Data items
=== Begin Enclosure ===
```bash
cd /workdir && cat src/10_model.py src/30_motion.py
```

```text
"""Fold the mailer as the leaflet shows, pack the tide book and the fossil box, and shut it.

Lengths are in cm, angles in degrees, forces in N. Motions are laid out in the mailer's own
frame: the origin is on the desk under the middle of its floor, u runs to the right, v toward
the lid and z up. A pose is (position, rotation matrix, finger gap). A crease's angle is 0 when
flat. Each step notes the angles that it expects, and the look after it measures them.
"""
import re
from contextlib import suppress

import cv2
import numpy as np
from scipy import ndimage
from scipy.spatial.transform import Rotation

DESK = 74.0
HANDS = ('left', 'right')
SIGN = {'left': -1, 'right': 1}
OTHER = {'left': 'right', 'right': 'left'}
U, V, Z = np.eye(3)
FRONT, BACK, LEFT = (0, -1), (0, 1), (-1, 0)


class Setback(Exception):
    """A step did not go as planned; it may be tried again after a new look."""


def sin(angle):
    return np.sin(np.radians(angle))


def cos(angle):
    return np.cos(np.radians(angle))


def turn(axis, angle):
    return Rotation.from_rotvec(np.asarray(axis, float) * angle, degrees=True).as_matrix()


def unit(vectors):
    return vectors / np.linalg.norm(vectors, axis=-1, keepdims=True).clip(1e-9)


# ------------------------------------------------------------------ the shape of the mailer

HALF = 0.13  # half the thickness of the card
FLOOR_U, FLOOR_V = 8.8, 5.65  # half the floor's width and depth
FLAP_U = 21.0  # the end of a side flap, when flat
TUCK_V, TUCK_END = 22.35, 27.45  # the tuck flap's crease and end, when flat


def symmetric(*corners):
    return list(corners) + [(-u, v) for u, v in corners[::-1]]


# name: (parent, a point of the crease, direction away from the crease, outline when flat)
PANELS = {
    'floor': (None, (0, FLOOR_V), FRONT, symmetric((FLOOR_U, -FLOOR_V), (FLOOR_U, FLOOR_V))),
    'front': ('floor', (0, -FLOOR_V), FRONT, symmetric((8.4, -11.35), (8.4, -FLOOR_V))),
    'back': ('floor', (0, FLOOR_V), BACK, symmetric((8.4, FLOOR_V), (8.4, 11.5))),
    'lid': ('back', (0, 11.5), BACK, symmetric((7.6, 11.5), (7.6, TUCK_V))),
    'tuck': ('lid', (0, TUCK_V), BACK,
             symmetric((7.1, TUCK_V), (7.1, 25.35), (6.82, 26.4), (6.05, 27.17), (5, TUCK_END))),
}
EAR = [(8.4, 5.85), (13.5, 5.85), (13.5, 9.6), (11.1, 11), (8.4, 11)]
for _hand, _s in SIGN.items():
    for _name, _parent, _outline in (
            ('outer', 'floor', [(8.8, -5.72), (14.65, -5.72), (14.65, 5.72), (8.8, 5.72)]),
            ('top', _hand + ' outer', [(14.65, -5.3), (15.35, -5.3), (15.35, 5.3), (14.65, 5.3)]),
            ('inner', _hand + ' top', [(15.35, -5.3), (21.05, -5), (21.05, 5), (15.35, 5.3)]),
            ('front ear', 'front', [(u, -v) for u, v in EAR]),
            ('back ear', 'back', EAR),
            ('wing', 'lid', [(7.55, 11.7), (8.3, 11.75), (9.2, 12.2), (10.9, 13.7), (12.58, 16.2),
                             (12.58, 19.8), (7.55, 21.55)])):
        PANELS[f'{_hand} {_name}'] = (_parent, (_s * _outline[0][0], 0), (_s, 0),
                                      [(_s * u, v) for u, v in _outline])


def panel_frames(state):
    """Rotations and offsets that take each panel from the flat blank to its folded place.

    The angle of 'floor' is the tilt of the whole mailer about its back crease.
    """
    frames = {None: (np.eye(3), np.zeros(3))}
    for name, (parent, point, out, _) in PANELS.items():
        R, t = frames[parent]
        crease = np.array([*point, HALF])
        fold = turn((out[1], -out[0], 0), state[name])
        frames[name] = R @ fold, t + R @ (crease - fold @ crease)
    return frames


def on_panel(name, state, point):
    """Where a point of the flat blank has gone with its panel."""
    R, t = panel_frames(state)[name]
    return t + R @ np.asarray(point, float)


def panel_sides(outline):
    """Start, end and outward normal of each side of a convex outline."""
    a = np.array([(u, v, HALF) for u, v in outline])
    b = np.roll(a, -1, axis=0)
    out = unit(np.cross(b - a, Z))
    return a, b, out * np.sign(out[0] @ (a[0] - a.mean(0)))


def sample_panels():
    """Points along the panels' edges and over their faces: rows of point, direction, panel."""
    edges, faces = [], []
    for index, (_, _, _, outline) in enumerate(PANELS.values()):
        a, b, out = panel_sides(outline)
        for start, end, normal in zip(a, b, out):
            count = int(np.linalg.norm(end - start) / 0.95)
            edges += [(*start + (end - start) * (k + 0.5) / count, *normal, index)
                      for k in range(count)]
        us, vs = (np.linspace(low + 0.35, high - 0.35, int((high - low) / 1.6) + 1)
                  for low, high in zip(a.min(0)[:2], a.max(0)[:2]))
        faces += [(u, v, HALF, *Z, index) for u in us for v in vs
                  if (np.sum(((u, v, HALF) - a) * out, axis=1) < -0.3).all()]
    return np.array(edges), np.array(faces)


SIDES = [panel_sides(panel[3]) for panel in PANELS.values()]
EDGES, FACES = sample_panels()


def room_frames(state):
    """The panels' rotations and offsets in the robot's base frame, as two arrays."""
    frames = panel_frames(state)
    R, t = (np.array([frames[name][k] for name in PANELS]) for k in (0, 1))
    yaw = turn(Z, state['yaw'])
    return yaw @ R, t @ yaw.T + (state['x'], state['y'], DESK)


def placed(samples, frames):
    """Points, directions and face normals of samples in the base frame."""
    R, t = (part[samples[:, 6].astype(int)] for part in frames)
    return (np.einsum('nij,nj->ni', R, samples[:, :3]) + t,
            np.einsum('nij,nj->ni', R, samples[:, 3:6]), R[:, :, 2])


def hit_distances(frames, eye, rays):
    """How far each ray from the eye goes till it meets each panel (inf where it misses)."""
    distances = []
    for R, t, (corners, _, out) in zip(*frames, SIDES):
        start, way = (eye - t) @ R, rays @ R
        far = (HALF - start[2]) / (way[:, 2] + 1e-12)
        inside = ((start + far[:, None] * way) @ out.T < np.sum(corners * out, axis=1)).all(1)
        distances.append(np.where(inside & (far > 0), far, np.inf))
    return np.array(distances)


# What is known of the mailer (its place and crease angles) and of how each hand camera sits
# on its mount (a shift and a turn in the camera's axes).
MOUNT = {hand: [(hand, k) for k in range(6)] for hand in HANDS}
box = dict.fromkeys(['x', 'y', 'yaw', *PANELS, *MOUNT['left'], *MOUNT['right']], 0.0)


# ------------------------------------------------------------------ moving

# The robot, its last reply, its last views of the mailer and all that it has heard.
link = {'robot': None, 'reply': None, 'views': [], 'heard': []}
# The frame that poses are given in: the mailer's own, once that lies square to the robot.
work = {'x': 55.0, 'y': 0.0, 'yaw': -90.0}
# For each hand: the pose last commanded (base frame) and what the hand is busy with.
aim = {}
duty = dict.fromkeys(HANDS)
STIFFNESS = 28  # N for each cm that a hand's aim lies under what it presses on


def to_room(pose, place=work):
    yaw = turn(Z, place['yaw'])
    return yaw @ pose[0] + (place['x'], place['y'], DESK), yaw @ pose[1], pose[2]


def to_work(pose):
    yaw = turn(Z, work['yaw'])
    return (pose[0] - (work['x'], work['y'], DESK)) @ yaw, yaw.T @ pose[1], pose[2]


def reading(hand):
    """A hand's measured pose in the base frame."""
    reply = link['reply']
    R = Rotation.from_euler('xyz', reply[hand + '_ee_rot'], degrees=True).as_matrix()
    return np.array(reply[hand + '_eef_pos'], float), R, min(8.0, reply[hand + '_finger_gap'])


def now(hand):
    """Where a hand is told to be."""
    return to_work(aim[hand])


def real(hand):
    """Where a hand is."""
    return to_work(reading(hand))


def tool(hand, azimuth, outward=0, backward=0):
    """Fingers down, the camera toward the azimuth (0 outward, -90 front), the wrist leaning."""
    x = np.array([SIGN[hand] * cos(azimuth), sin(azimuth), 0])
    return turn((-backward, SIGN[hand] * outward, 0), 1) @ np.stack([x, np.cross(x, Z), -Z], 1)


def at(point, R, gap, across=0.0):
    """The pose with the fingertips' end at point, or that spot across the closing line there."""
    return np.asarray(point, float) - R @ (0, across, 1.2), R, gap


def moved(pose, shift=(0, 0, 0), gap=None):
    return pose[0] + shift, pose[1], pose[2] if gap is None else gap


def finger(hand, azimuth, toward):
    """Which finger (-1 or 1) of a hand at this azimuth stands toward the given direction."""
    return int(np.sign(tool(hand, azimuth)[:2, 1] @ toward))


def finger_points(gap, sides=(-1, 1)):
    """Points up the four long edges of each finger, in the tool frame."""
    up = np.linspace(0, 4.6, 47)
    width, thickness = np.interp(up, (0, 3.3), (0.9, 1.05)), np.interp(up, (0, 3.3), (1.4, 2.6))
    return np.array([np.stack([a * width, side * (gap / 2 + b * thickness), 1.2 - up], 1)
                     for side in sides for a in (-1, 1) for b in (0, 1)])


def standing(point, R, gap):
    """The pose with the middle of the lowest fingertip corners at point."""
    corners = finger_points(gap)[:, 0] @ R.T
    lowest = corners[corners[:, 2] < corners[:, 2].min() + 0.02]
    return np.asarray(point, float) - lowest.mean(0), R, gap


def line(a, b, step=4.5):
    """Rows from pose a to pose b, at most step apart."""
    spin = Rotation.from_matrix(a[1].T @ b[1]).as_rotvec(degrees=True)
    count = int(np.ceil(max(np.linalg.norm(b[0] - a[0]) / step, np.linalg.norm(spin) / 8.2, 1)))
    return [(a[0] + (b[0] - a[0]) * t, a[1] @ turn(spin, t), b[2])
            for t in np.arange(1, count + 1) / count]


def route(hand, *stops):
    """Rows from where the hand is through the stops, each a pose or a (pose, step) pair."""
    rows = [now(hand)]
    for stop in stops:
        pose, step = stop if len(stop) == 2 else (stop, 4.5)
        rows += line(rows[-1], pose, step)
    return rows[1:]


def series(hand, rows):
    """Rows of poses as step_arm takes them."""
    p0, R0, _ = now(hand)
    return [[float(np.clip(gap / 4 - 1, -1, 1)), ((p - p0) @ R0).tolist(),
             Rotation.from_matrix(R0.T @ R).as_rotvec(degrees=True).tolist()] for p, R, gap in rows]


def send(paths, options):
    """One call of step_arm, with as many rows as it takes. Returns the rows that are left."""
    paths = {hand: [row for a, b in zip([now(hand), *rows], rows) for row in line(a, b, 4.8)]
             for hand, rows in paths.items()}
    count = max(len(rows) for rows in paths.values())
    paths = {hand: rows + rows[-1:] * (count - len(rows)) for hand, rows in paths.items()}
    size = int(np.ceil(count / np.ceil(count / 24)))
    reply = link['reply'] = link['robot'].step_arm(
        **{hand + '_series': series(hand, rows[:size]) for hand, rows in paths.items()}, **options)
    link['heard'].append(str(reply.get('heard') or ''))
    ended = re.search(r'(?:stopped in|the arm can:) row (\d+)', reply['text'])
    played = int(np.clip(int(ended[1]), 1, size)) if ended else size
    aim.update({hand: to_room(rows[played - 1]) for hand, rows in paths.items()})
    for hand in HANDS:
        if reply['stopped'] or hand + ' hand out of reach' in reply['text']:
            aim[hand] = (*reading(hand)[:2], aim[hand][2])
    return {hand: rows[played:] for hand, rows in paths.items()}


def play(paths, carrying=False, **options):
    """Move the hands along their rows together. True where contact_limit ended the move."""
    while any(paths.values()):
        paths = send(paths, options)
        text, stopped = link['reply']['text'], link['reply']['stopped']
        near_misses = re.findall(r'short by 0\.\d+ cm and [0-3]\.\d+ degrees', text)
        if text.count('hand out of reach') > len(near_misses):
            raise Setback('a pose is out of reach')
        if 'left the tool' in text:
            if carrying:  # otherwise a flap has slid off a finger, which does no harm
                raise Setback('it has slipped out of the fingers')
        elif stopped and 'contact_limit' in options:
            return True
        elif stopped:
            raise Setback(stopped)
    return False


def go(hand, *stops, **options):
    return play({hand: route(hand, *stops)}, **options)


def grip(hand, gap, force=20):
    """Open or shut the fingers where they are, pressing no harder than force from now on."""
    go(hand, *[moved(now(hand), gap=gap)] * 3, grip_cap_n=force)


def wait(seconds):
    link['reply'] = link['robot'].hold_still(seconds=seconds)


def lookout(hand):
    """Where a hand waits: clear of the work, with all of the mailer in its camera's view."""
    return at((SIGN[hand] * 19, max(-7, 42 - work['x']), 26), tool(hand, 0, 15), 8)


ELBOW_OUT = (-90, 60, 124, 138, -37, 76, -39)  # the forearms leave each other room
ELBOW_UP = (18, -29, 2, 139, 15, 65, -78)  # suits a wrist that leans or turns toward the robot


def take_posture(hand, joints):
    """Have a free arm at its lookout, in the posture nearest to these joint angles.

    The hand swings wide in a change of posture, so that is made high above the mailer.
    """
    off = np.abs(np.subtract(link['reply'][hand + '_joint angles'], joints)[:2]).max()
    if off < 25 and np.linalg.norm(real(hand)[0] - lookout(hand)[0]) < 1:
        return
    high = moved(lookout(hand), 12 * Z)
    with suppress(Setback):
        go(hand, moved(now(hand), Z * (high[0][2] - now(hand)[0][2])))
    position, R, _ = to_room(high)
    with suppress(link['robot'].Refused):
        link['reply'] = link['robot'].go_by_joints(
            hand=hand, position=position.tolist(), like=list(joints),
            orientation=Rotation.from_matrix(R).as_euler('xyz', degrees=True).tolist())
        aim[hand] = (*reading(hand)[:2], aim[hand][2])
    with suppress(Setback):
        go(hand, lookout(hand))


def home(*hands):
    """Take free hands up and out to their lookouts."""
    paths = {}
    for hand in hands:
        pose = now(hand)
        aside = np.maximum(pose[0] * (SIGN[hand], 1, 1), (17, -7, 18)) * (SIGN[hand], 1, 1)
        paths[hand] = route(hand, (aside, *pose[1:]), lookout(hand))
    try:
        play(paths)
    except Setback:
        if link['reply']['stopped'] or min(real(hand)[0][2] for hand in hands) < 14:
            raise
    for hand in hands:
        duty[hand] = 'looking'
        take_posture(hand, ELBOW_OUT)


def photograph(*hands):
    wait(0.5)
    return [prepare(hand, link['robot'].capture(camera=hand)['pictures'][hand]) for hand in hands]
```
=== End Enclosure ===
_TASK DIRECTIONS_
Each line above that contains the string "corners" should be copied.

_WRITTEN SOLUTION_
def symmetric(*corners):
    return list(corners) + [(-u, v) for u, v in corners[::-1]]
    for R, t, (corners, _, out) in zip(*frames, SIDES):
        inside = ((start + far[:, None] * way) @ out.T < np.sum(corners * out, axis=1)).all(1)
    """The pose with the middle of the lowest fingertip corners at point."""
    corners = finger_points(gap)[:, 0] @ R.T
    lowest = corners[corners[:, 2] < corners[:, 2].min() + 0.02]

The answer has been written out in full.